Neurodegeneration is an increasing public health issue and remains an unsolved biomedical challenge. Genetic discoveries have provided news avenues for investigating the molecular mechanisms of several neurodegenerative diseases. Recently, a hexanucleotide repeat expansion in a noncoding region of the C9orf72 gene was linked to the neurodegenerative disease amyotrophic lateral sclerosis (ALS) and frontotemporal dementia (FTD). ALS is characterized by loss of motor neurons, and the C9orf72 mutation represents the most common genetic cause of both familial and sporadic ALS. FTD is characterized by degeneration of the frontal and temporal lobes of the brain and is the second most common type of dementia for people older than 65; the C9orf72 mutation is also the most common genetic causes for FTD. The C9orf72 mutation is also found to contribute to Alzheimer’s disease and Huntington’s disease. Despite intense efforts and rapid advances, our understanding of the disease mechanisms and treatment strategies for C9orf72-linked ALS/FTD are still at the early stages. To help relieve the public health burden associated with these diseases, it is important to understand the mechanisms underlying the pathogenesis. We have recently discovered that C9orf72 plays an important role in the regulation of autophagy and related metabolic processes, suggesting that further studies of C9orf72 functions could shed light on the mechanism of ALS/FTD pathogenesis.
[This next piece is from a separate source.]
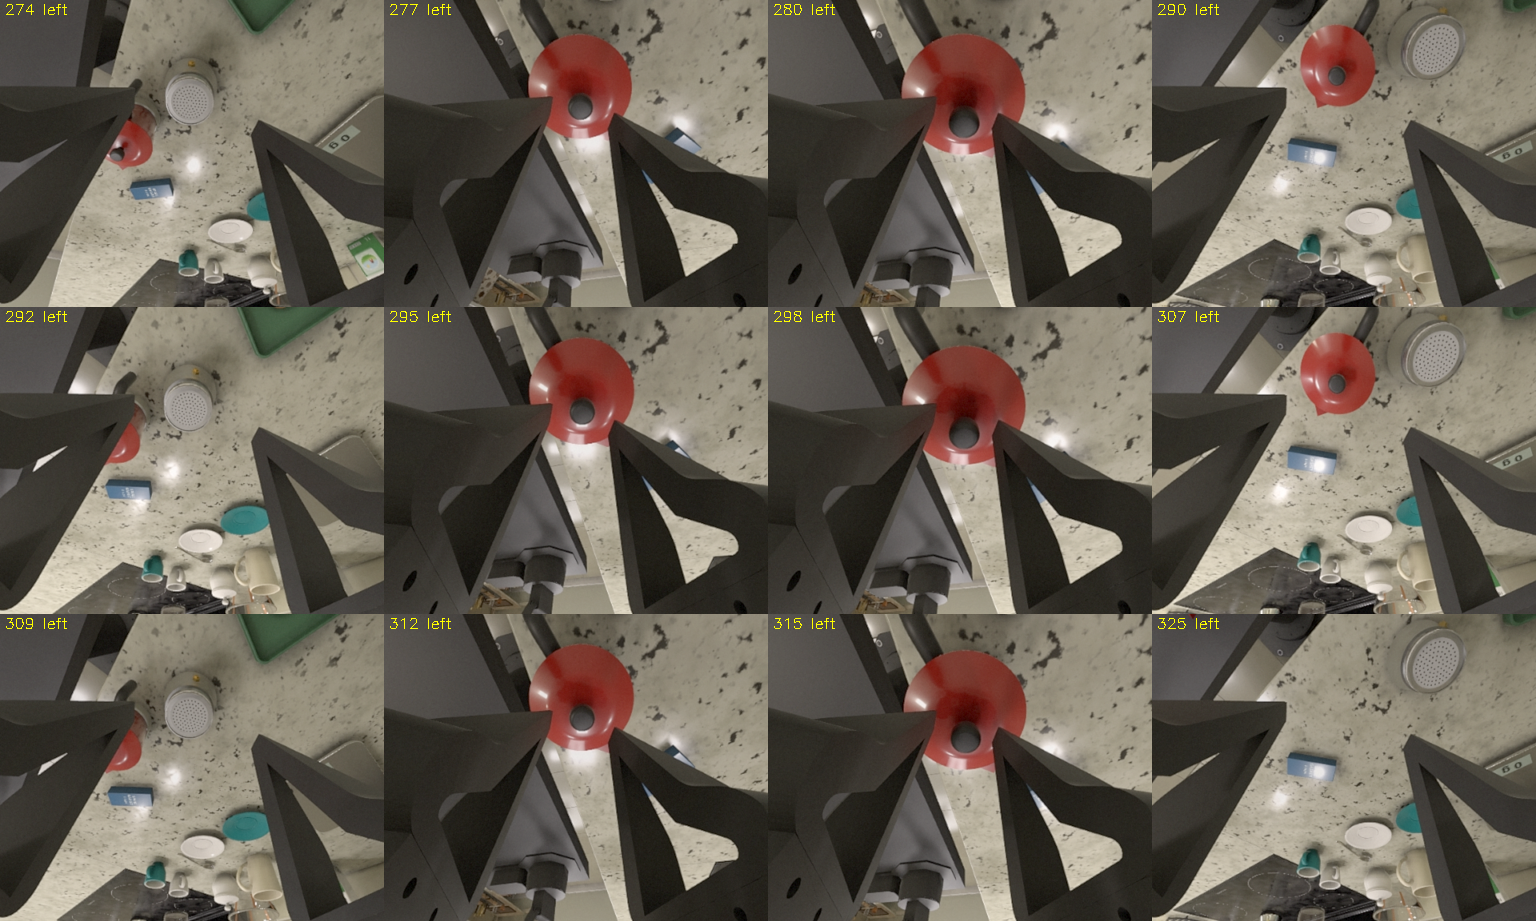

The goal of the proposed project is to elucidate the mechanisms through which dysregulation of C9orf72 functions leads to molecular defects and neuronal toxicity. The specific aims are to identify the central mechanisms through which C9orf72 regulates autophagy and related metabolism, to delineate the pathways through which the pathogenesis is generated, and to identify potential intervention strategies. The proposed studies, which combine biochemical, molecular, and genetic approaches, are expected to provide insight into fundamental mechanisms of neurodegeneration in ALS/FTD that may ultimately leads to novel approaches for treating these devastating neurodegenerative diseases.

神经退行性疾病是一个日益严重的公共卫生问题，并且仍然是一个尚未解决的问题 生物医学挑战。基因发现为调查这一问题提供了新闻途径 几种神经退行性疾病的分子机制。最近，六核苷酸 C9orf72 基因非编码区的重复扩增与 神经退行性疾病肌萎缩侧索硬化症 (ALS) 和额颞叶痴呆 （FTD）。 ALS 的特点是运动神经元丧失，C9orf72 突变代表 家族性和散发性 ALS 的最常见遗传原因。 FTD 的特点是 大脑额叶和颞叶的退化是第二常见的 65 岁以上人群的痴呆症类型； C9orf72 突变也是最常见的 FTD 的遗传原因。 C9orf72 突变也被发现与阿尔茨海默病有关 和亨廷顿舞蹈症。尽管付出了巨大的努力并取得了快速的进步，但我们对 C9orf72相关的ALS/FTD的疾病机制和治疗策略仍处于早期阶段 阶段。为了帮助减轻与这些疾病相关的公共卫生负担，重要的是 了解发病机制的基础。我们最近发现 C9orf72在自噬及相关代谢过程的调节中发挥重要作用， 表明对 C9orf72 功能的进一步研究可以揭示其机制 ALS/FTD 发病机制。拟议项目的目标是阐明机制 C9orf72 功能失调会导致分子缺陷和神经元缺陷 毒性。具体目标是确定 C9orf72 的核心机制 调节自噬和相关代谢，以描绘自噬的途径 产生发病机制，并确定潜在的干预策略。拟议的 结合生化、分子和遗传学方法的研究预计将 深入了解 ALS/FTD 神经退行性变的基本机制，可能 最终导致治疗这些破坏性神经退行性疾病的新方法。